Best line “They mean a trip to Paris or Rome to someone else, but not
for me”
10/ I’m Not in Love 10cc
The defence mechanism of the sulky teenager. While it has been recorded as an
easy-listening number the lyric is an unconvincing shrug, overflowing into
ugliness on lines such as “I keep your picture upon my wall, it hides a
nasty stain that’s lyin’ there.” The genius of the song lies in Kevin
Godley’s vocal arrangement - made by overdubbing and looping hundreds of
different takes. Godley had dismissed singer Eric Stewart’s bossa nova demo
of the song, but both thought it was worth working on. With the help of
studio receptionist Kathy Warren (“Big boys don’t cry”), they ended up with
a masterpiece.
Best line “It’s just a silly phase I’m going through”
11/ Wichita Lineman Glen Campbell
It’s an unpromising set-up - man working up a telegraph pole misses his
girlfriend. The writer, though, was Jimmy Webb; in 1967-68 he was on a roll
with songs that were geographically specific (MacArthur Park, Galveston,
By the Time I Get to Phoenix) but emotionally as expansive as they came.
The yearning lyric is made all the more effective by alternating between the
day job (“If it snows, that stretch down south won’t ever stand the strain”)
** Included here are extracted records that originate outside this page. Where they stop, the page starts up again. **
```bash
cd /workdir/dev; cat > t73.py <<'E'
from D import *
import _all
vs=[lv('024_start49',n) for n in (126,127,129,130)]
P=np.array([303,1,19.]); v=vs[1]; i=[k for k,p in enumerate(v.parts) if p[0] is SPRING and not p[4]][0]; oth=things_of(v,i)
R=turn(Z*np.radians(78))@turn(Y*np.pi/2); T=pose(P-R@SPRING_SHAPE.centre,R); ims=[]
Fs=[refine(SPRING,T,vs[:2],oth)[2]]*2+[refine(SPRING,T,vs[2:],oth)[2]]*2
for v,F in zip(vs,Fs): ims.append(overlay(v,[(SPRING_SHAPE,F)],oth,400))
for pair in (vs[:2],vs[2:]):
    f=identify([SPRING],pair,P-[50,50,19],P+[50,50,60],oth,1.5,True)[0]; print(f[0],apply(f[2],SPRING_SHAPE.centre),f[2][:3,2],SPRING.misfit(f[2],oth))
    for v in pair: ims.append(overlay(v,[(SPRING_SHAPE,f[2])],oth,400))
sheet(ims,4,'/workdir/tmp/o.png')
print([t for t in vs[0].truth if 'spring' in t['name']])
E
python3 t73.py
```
and deep affection (“I want you for all time”). The wide-open spaces of the
arrangement are peerless - the “singing in the wires” is communicated by a
Morse code hook at the end of the chorus, and the restless coda suggests
that the image of the lineman is retreating farther into the distance.
Best line “I need you more than want you, and I want you for all time”
12/ Crazy in Love Beyoncé
Underneath the brass hook and thunking on-the-beat bassline of this party
anthem is a lyric of obsession and loss of self: “Don’t even need to buy a
new dress/ You ain’t there, ain’t nobody else to impress.” It’s hard to
imagine Knowles getting quite so rattled that she wanders around, moping,
wild-eyed in her tennis shoes. Who could have caused her to be lookin’ so
crazy right now? Why, Jay Z of course. Last summer the NME named Crazy
in Love “best pop song of the century”- it was hard to argue.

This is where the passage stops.